No I did mean 50 000 - 70 000 packets per second.

to know what your router can do you need to know the number of packets per second your router can handle, but also the size of that packet.

a normal ethernet packet (lets leave jumbo frames and so on out of this for now atleast) has a size between 64 and roughly 1500 bits.

as a general rule it takes as long to process a 64 bit frame as it does a 1500 bit frame.

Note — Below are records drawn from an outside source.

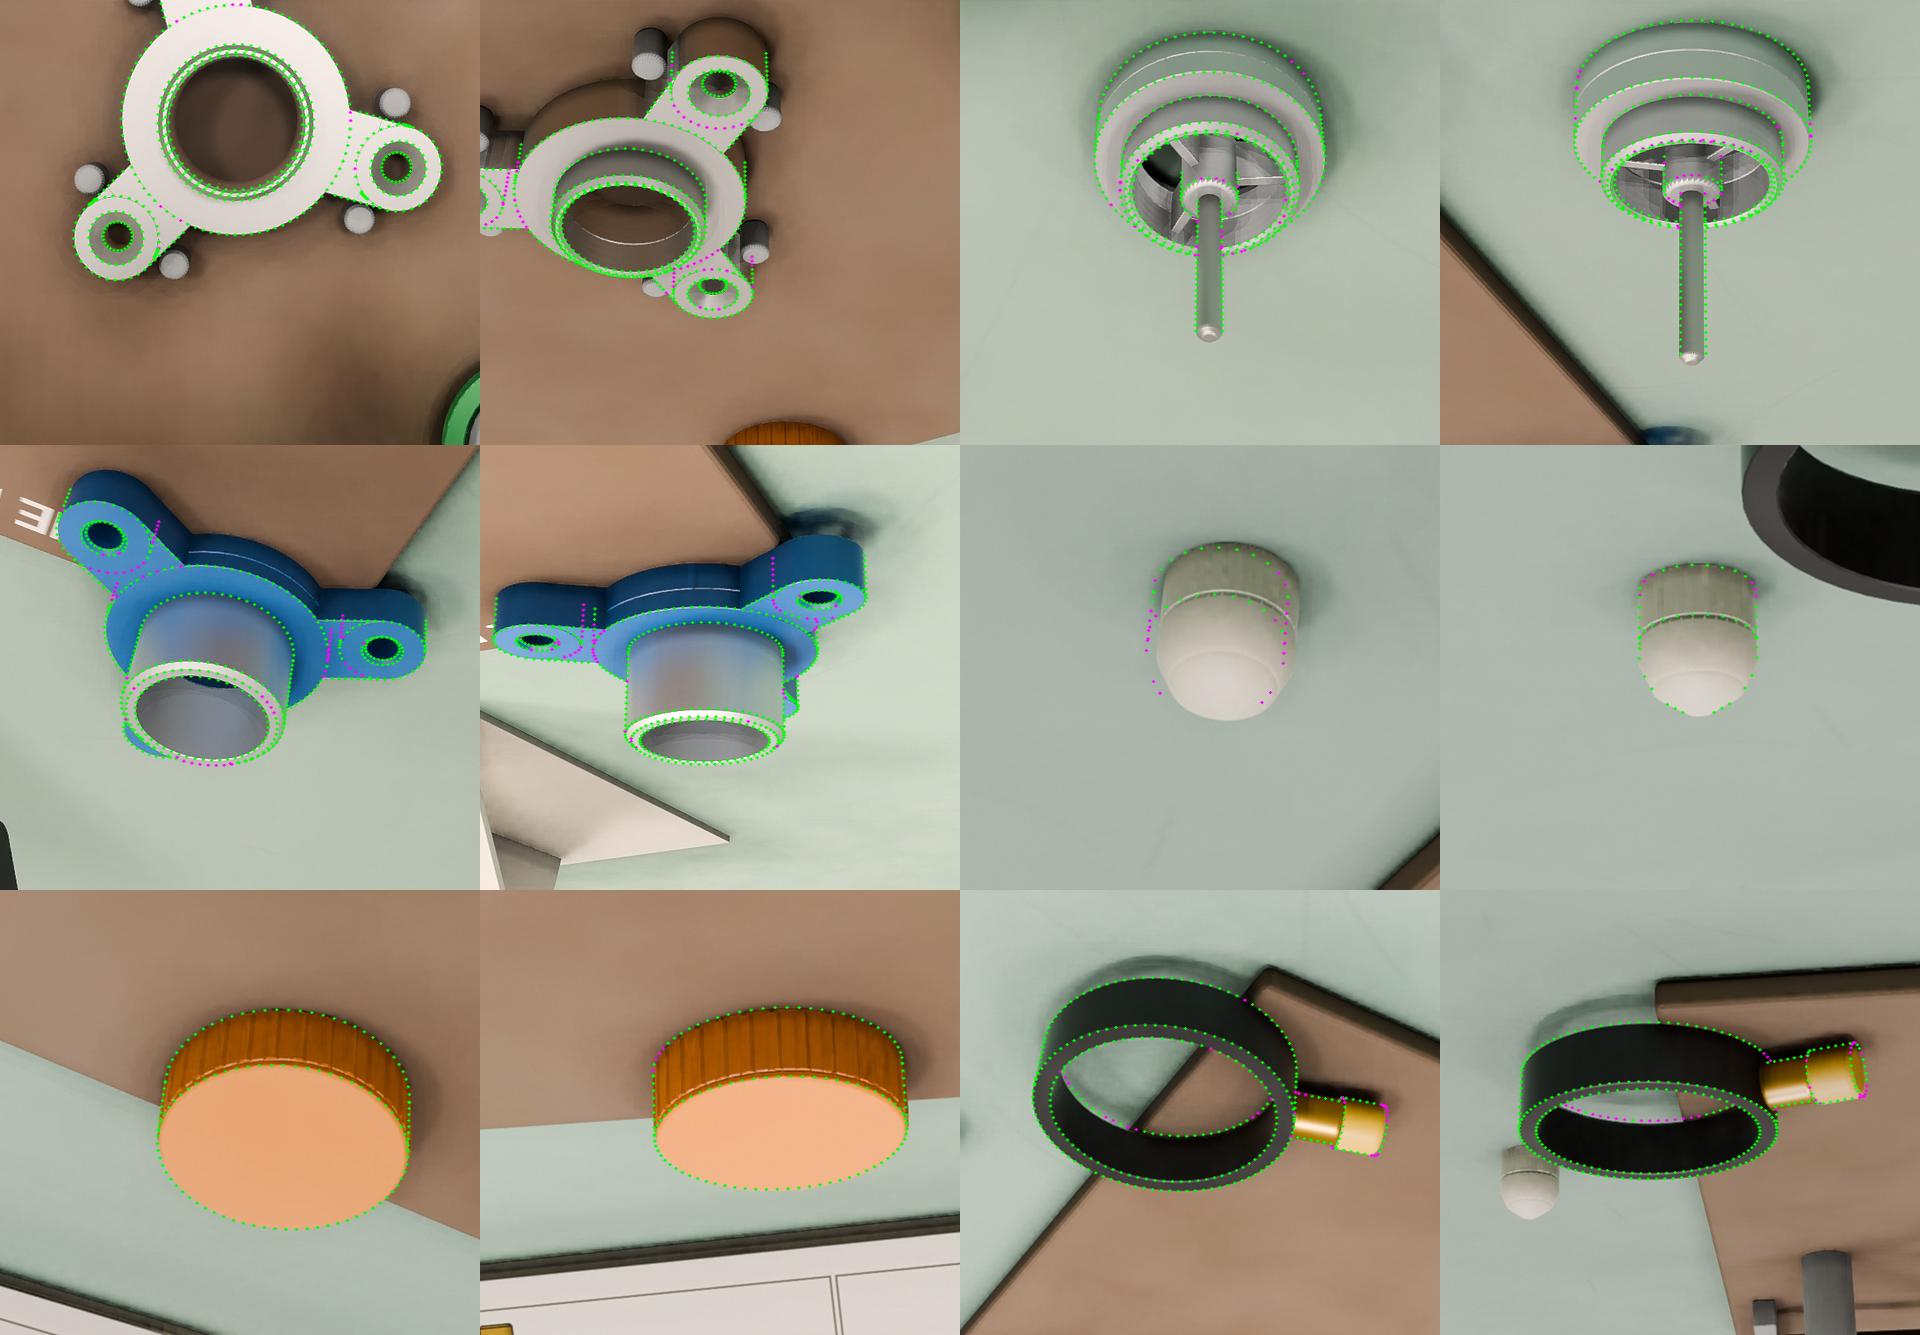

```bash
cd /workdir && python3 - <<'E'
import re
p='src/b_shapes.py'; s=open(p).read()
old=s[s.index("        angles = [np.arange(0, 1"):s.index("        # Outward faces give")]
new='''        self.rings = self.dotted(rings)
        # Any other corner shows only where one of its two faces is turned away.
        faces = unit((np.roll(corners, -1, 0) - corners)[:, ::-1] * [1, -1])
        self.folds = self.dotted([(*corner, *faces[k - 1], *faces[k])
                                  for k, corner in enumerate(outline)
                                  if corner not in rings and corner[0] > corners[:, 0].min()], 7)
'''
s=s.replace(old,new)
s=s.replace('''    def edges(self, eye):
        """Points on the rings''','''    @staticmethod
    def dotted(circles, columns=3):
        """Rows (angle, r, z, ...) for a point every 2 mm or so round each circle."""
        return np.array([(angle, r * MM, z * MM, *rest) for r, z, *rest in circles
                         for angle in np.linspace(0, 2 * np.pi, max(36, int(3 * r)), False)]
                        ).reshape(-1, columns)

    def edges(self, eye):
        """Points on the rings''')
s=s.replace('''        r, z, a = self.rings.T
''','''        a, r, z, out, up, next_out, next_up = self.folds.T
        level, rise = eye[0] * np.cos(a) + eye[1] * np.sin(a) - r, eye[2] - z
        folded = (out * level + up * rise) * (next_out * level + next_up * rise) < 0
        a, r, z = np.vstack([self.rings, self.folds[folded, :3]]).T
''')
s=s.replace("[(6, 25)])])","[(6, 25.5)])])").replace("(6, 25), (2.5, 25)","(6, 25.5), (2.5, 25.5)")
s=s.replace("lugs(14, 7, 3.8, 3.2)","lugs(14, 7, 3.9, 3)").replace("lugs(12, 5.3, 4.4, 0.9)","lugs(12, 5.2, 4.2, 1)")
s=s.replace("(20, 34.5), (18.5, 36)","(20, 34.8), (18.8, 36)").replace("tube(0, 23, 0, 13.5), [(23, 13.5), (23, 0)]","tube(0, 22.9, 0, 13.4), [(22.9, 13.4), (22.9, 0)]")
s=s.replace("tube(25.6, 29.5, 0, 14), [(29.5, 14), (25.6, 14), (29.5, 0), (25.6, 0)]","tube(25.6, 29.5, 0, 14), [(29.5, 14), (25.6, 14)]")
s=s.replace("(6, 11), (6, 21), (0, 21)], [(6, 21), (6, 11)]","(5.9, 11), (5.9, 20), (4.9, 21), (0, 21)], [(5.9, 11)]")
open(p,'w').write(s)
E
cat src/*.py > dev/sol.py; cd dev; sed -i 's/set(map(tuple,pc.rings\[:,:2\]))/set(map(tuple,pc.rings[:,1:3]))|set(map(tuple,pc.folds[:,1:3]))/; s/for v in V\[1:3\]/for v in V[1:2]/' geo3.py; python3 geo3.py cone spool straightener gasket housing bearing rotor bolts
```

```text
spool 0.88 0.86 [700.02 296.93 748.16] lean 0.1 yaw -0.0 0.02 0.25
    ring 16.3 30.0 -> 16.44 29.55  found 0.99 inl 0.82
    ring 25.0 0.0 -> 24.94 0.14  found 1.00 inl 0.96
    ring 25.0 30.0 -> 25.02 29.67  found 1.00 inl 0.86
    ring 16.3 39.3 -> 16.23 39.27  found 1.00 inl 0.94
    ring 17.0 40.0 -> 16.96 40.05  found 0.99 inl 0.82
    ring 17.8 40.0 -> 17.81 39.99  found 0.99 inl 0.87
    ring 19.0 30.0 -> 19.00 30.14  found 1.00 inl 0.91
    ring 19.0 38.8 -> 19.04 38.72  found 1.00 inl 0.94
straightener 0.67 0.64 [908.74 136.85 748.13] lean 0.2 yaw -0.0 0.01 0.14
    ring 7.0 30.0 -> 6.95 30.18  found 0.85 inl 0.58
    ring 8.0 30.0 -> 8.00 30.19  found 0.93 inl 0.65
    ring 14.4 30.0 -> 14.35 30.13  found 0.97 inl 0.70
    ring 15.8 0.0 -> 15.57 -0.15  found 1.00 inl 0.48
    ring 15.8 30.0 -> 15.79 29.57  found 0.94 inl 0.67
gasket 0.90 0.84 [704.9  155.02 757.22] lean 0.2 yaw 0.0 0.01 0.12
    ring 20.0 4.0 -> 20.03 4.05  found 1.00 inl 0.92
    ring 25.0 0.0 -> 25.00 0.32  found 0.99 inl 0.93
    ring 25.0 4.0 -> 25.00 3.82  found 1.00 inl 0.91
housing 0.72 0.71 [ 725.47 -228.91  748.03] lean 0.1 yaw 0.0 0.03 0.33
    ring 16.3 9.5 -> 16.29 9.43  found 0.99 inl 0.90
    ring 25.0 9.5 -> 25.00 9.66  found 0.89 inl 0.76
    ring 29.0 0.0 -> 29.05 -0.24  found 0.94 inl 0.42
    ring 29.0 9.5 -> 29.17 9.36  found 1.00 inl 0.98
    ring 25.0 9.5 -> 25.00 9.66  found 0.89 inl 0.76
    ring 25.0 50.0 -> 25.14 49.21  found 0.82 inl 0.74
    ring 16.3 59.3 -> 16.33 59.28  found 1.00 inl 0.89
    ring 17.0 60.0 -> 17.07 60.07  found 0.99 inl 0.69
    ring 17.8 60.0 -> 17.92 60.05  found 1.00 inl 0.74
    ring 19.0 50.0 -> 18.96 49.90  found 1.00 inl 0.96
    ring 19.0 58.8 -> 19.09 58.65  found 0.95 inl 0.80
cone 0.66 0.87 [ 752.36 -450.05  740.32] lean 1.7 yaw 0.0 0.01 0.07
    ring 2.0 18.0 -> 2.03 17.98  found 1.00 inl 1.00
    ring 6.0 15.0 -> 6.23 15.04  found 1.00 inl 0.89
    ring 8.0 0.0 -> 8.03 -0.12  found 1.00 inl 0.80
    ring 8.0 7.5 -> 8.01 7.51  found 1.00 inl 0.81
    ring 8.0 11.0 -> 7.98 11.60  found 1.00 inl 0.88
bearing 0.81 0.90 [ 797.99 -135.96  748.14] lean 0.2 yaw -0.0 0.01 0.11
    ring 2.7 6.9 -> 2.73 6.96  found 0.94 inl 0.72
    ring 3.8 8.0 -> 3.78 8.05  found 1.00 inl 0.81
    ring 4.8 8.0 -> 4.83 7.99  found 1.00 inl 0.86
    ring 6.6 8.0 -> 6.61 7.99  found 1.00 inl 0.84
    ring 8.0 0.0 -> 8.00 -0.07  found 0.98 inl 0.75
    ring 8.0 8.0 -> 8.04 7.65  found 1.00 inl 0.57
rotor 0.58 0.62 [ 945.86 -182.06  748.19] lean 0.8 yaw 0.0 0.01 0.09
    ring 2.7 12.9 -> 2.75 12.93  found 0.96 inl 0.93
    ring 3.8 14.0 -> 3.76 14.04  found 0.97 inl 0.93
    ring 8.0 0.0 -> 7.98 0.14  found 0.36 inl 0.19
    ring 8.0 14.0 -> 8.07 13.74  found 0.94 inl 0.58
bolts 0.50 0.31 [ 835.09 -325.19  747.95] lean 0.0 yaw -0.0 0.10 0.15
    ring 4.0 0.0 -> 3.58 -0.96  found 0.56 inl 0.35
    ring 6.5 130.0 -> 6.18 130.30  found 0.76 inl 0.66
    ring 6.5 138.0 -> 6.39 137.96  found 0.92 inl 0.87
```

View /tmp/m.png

to calculate the bandwith you would need to calculate 50 000 (packets processed per second) X 64 (bits in the packet) X 8 (byte -> bit) = 25 600 000 so the router does minimum 25,6 mbit

so why does yours only do 12 ? and during a file transfer most of the packets should be somewhere around 1500 bytes. wich would give a lot higher values.

so this makes no sense. something somewhere is not as it should be. either your testing is off or your router have a configuration /software /hardware error in it. are you doing fx NAT and such things ?

start with removing the cards that are not used.

reser the router to the simples configuration two ip on two interfaces route between them only and retest.

Good luck

HTH

Can you do the command below on your 3640a

sh ip cef

is that up and running ?

here is a link to more information

http://www.cisco.com/en/US/products/sw/iosswrel/ps1828/products_tech_note09186a00801e1e46.shtml

Good luck

HTH

Yep CEF is up and running Globally. I have attempted to use an older IOS revision, different configs and interfaces with the same results. I was thinking of trying fast switching see if for some reason it gives me a performance boost. I doubt it.